Outside the Bermans’ apartment, however, there is no shortage of family craziness. Bezmozgis describes several families in which parents are estranged from children. The most colorful of them is the fourteen-year-old Natasha of the title story and her mother, Zina, fresh transplants from Moscow, where they left behind Zina’s abusive ex-husband. Zina was set up with Mark’s uncle on a sort of transatlantic blind date, and the two quickly married. By now the Bermans have been in Toronto for ten years, and sixteen-year-old Mark is at first uninterested in his vulgar new relatives. He soon awakens to Natasha’s charms. She’s forthright about everything, including her mother (“I can’t stand looking at her. I want to scratch out my eyes”), the old country (“Russia is shit but people enjoy themselves”), and sex (“I’ve done it hundreds of times. If you want, I’ll do it with you”). She’s true to her word, and soon they are doing it regularly.

This story is one of the funniest and strongest in the book, particularly for its sophisticated account of sexual initiation (Mark is not a virgin; what’s novel for him about his affair with Natasha is her frankness about all sexual matters, as well as the intimate routines they fall into as she comes to his basement in the afternoons and to dinner with his parents every evening). It’s striking, however, that in the one story set during Mark’s teenage years, it is Natasha who shows all the aggression and rage. By the end of the story Natasha has seduced Mark’s uncle, drawn blood by biting her mother’s hand during a screaming match, threatened to run away to Florida, and shacked up with Mark’s best friend, a drug dealer. While Natasha nearly breaks apart her family, conflicts in the Berman house remain muted. Mark spends virtually all of his time in his basement bedroom getting high, and his “summer job,” unbeknownst to his parents, is making deliveries for his pot dealer. But his delinquent behavior, unlike Natasha’s, is disconnected from family life: there’s no visible tension with his parents, and Mark never expresses any grievance.

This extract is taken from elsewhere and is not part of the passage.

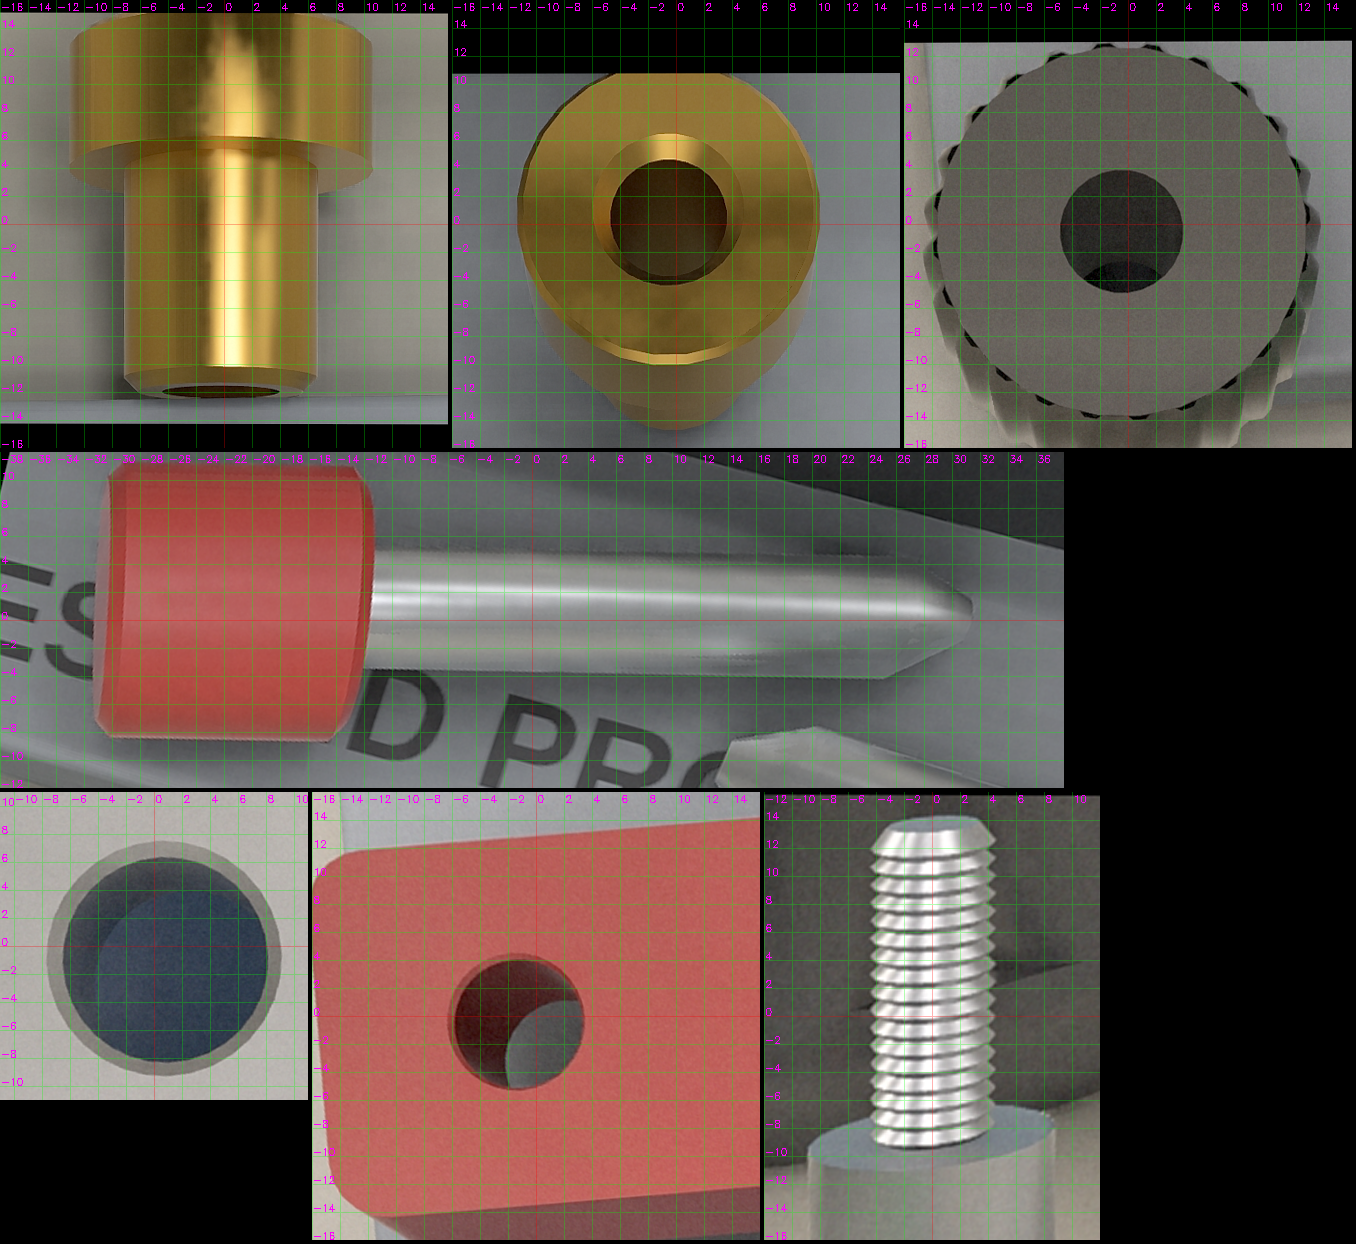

Bezmozgis writes with such assurance that it comes as something of a disappointment that he doesn’t use his sensitive ear and comic gifts to examine domestic life more closely. In the story about the lapdog, a woman at the scene of the accident offers to drive the children and the crumpled pet to the veterinarian’s office. From there, Mark calls home, where his mother has just returned from work. “I could hear the agitation in her voice. The ten minutes she had spent at home not knowing where I was had taken their toll. For ten minutes she had been the mother of a dead child.” This is the only example of humor at the parents’ expense, and seems to hint at the pain and guilt that will be Mark’s lot. With this book, Bezmozgis has told us much about the lives of Soviet immigrants, but he has hardly begun to tell the story of the Bermans.